Root Canal Therapy – Arlington, TX
Fast Relief For Painful Teeth
Ouch! You woke up this morning, and suddenly that small toothache you’ve been ignoring all week has turned into a serious throbbing pain. While fillings are typically all that’s needed to stop minor dental pain, in severe cases, a root canal is often the best solution. Despite its dubious reputation, this procedure is actually virtually-painless when performed by Dr. Doctor, and it’s able to save even the most damaged teeth from extraction! Rather than sitting and suffering with your hurting tooth, give him a call today so he can start fixing it right away with root canal therapy in Arlington.
Why Choose Ravi Doctor, DDS for Root Canal Therapy?
- Multiple Types of Sedation Guarantee Comfort
- Trained By World-Renowned Endodontists (Root Canal Specialists)

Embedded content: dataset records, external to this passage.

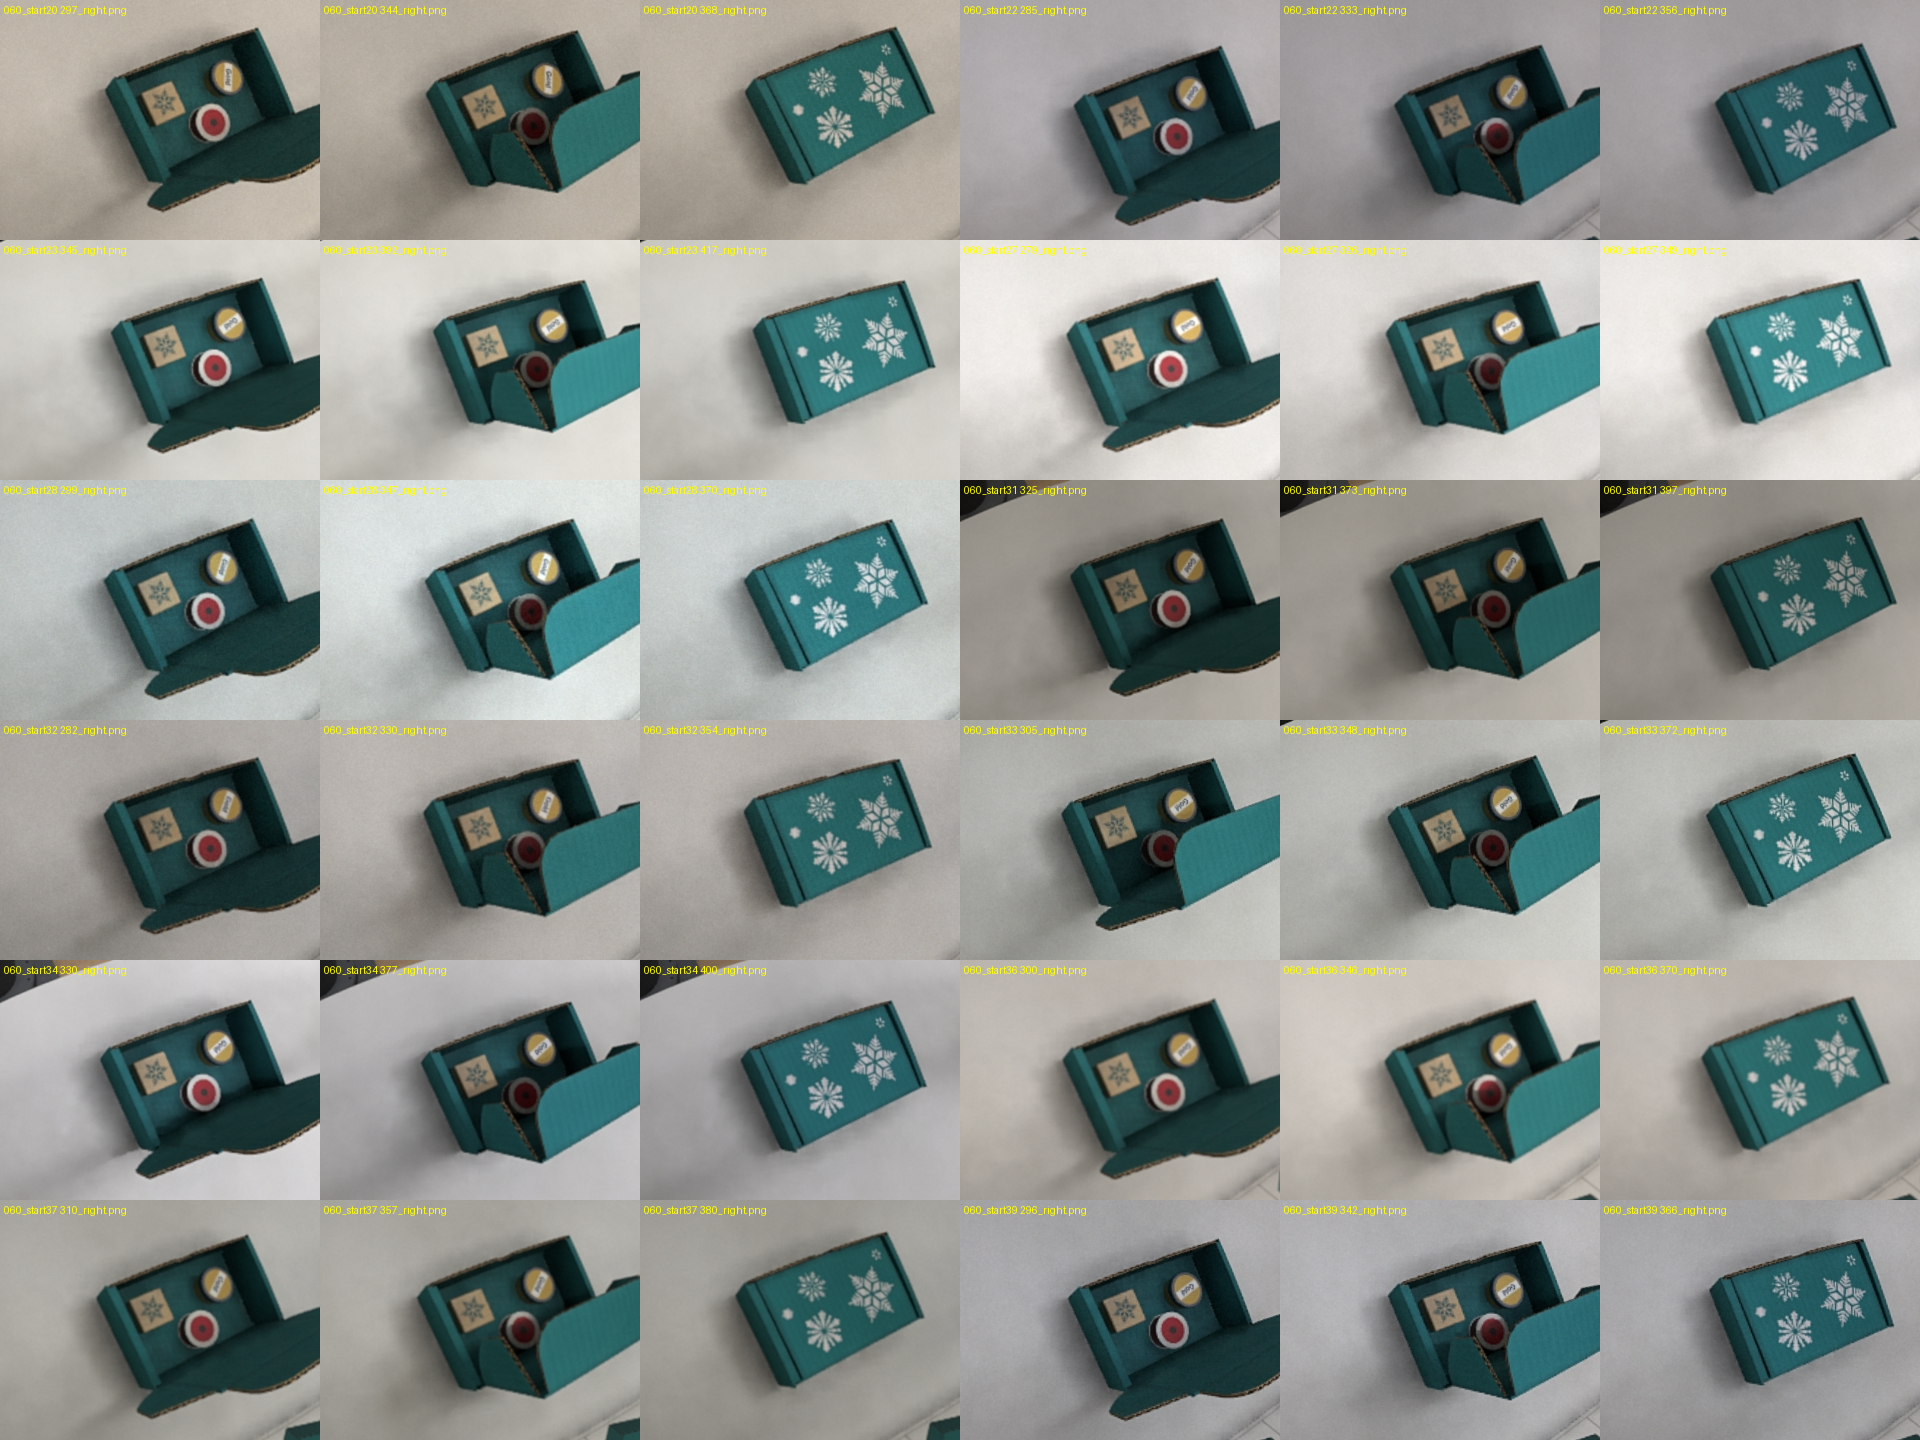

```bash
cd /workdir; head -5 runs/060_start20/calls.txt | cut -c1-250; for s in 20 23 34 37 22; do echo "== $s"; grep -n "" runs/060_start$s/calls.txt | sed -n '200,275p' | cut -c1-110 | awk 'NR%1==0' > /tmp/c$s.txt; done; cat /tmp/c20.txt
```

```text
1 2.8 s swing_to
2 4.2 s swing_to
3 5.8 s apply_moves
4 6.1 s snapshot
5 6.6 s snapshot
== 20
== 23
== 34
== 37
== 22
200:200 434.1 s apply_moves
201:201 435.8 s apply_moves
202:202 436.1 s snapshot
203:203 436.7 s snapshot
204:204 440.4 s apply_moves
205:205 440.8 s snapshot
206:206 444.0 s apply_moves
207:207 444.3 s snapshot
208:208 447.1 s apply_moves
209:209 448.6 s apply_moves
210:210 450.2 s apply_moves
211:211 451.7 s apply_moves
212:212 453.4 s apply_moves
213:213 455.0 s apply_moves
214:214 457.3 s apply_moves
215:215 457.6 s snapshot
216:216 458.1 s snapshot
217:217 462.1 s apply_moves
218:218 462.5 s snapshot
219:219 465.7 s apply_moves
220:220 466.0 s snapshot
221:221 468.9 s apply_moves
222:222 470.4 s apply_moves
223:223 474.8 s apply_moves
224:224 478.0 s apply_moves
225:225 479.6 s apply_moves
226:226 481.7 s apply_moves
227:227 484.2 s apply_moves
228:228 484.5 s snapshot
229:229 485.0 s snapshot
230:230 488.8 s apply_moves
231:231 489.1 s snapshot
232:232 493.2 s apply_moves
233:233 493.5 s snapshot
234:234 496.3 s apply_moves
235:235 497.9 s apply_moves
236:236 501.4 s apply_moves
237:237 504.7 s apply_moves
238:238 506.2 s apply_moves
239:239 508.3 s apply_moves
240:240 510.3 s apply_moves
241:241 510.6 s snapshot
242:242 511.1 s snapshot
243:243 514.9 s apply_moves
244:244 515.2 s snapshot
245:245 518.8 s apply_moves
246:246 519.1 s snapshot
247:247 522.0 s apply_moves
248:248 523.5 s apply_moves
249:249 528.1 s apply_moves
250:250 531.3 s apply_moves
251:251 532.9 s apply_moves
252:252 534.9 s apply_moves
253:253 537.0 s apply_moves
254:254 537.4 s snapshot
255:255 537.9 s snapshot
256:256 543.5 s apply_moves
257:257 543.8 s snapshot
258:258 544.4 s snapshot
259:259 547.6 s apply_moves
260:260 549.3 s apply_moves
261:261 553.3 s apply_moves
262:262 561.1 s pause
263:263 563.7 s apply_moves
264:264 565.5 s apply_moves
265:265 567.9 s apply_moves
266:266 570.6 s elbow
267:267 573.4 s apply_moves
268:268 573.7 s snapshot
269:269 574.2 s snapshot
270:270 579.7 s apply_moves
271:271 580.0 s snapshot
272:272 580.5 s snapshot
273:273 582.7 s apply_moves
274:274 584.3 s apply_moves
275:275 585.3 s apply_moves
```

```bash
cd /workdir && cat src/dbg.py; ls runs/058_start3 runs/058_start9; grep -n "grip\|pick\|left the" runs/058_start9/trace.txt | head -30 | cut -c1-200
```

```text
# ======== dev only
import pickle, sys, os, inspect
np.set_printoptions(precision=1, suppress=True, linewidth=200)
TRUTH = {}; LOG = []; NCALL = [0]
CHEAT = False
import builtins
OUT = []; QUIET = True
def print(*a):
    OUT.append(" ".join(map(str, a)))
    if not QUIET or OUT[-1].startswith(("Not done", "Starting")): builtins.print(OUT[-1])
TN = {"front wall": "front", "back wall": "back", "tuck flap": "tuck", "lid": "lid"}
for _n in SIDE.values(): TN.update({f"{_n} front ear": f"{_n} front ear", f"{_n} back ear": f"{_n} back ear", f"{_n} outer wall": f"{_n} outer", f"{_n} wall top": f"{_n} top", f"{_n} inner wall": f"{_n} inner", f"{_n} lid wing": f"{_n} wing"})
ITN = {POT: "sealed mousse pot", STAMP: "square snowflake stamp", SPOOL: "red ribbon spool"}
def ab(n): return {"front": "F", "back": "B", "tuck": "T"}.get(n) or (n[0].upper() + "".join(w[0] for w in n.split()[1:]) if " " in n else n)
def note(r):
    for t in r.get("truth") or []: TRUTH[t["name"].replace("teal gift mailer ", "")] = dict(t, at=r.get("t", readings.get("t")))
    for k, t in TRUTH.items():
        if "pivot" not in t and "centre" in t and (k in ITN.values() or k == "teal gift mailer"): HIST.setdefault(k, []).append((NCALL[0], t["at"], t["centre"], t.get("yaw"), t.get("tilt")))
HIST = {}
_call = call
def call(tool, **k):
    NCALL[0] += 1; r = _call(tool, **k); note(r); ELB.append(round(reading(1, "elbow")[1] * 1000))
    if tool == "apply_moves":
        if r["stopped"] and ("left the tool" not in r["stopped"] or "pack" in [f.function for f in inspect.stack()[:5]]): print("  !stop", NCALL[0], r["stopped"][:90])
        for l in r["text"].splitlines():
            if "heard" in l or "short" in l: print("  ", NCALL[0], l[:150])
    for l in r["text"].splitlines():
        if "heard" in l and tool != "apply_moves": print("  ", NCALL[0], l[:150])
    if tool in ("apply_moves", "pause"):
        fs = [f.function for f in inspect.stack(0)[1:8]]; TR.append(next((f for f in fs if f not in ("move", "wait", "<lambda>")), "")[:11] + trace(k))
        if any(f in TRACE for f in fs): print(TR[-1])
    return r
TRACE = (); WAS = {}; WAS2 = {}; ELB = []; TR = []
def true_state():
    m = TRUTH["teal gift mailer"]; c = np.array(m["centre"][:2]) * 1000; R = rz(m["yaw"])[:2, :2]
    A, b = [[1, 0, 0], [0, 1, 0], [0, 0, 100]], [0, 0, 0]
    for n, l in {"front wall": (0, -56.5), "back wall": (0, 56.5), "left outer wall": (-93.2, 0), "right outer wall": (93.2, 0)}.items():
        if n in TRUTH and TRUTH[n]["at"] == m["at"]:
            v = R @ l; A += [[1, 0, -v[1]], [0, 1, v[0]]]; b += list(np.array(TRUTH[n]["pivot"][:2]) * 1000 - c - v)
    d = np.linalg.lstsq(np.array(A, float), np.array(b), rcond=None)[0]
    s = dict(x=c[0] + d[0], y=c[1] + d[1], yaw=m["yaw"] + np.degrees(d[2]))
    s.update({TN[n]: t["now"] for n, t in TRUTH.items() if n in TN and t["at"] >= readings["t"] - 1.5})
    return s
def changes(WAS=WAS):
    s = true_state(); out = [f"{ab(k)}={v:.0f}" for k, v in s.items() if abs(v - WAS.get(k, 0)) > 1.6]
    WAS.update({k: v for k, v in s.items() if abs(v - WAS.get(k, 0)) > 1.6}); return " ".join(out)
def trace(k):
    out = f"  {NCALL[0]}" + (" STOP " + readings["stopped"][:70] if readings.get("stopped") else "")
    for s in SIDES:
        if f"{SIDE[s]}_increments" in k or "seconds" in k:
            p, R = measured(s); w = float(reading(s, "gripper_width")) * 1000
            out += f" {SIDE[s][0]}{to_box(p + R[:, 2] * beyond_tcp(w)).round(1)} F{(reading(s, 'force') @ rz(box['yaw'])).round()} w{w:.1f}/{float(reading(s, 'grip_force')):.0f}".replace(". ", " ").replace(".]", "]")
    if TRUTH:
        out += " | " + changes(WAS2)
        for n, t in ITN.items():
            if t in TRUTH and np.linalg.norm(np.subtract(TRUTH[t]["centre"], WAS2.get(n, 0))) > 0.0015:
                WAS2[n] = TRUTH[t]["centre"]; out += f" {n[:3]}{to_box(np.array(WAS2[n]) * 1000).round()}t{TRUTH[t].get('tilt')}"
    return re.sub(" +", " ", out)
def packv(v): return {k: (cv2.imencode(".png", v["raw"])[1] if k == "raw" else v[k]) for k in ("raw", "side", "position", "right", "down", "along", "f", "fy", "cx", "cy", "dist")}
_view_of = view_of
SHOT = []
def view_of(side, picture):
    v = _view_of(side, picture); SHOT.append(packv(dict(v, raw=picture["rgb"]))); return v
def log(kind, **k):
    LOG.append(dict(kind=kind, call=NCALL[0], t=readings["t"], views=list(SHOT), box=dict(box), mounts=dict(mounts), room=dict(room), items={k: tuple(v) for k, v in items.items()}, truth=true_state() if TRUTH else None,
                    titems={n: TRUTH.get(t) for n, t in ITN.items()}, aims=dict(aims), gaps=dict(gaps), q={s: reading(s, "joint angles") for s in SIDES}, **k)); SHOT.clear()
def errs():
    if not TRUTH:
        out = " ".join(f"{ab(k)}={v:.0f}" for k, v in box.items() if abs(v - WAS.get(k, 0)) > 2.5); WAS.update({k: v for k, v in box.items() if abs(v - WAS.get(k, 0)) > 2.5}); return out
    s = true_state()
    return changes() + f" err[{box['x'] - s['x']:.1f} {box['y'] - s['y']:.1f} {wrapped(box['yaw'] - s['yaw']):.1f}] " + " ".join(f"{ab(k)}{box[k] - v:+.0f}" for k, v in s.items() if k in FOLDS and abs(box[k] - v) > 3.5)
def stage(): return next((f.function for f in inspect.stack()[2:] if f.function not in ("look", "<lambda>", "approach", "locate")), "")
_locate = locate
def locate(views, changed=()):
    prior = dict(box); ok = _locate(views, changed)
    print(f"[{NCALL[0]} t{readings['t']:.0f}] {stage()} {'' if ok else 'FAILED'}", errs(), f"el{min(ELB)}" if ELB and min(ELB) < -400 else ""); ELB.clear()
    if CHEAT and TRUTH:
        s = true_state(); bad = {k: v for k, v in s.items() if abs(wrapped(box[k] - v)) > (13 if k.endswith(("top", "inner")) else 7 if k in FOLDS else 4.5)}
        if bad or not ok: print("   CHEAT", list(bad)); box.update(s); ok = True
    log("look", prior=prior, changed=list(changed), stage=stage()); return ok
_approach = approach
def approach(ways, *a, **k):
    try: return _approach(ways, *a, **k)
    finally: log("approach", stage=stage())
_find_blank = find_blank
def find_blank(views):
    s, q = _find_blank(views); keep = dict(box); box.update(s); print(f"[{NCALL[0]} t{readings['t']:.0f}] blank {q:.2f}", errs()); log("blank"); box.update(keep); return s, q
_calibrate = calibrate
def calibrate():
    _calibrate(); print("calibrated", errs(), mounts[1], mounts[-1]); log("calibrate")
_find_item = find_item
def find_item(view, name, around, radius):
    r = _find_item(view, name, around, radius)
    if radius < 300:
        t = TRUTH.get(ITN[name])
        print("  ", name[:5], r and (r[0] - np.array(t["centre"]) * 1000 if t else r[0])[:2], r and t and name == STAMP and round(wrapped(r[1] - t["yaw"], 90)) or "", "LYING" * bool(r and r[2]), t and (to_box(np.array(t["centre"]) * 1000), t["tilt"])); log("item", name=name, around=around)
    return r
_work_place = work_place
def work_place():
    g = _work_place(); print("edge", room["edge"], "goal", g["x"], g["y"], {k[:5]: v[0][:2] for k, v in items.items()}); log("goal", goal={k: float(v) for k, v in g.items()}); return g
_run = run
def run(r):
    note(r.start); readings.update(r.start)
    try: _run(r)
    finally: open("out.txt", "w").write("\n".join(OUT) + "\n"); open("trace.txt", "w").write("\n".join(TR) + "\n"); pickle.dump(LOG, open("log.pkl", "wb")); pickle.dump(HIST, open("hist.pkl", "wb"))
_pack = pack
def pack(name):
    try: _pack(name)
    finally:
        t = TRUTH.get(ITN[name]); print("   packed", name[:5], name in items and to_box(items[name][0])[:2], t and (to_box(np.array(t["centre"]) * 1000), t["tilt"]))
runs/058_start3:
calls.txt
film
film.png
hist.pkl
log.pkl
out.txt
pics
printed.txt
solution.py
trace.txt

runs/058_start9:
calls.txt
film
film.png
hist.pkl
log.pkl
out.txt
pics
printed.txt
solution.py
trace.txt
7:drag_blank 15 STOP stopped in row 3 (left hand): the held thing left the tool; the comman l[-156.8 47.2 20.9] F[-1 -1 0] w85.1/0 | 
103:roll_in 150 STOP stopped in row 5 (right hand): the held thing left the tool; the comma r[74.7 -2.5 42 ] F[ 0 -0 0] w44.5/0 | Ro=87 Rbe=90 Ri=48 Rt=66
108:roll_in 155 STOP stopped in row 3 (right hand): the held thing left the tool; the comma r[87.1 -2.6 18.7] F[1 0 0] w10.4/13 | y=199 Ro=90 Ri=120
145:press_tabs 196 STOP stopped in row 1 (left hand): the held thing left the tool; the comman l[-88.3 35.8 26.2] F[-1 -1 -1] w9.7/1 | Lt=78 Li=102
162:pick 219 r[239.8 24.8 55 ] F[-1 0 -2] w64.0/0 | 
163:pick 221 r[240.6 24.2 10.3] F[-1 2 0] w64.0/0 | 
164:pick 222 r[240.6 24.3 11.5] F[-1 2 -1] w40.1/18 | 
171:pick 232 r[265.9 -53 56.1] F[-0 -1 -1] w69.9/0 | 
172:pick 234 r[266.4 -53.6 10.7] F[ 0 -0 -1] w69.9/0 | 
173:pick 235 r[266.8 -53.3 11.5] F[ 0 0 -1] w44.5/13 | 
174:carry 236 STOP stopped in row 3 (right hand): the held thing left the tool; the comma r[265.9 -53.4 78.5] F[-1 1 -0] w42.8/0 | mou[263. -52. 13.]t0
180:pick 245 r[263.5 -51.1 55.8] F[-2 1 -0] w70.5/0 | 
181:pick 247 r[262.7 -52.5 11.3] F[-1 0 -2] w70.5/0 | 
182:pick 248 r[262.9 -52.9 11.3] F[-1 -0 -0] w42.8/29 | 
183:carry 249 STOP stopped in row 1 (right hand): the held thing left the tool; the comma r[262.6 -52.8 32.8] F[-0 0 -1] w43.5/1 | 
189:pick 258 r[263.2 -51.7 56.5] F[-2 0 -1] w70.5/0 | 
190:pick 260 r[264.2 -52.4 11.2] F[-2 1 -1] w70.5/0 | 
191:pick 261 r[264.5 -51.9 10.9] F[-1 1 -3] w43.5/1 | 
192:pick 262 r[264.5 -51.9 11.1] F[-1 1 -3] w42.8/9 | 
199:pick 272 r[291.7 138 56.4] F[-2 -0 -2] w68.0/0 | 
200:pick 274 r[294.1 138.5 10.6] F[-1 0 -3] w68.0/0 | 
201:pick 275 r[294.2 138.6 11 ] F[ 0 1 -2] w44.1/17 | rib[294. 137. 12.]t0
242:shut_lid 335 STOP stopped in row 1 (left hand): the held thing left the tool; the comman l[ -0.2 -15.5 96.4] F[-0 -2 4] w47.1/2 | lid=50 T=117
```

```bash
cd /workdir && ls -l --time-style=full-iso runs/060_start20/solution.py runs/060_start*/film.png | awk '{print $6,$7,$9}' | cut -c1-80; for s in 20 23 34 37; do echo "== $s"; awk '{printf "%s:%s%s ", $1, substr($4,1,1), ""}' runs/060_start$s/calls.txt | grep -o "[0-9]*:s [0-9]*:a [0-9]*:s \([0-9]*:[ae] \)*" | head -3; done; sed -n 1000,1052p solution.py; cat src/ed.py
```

- Same-Day Appointments Available for Patients in Pain
Why Someone Might Need a Root Canal
Root canals are used to address problems and relieve pain associated with the dental pulp. What is the dental pulp?
Your teeth are actually composed of three distinct layers. You likely already know about the enamel on the outside, and below that is a yellowish substance called dentin. At the center lies the dental pulp, which is soft tissue that consists of multiple blood vessels as well as the “nerve” of the tooth. It’s essential for allowing adequate blood flow into the tooth and enabling waste to go out.
Sometimes, this pulp can be exposed to bacteria either because a cavity has gone untreated for a very long time and has worked its way through the enamel and dentin, or physical trauma has cracked the tooth and left the pulp unprotected. In either case, the pulp can develop an infection, which causes a lot of swelling and pain to develop.
This can also lead to symptoms such as:
- Temperature sensitivity that lasts for 20-30 seconds
- Pain when biting down onto a certain tooth
- Redness and swelling in the gums near a tooth
- A pimple-like bump on the gums next to a tooth
If any of these sound familiar, be sure to give Dr. Doctor a call right away! Left alone, a dental infection can actually enter the bloodstream and cause all kinds of overall health issues (including death in the most extreme cases).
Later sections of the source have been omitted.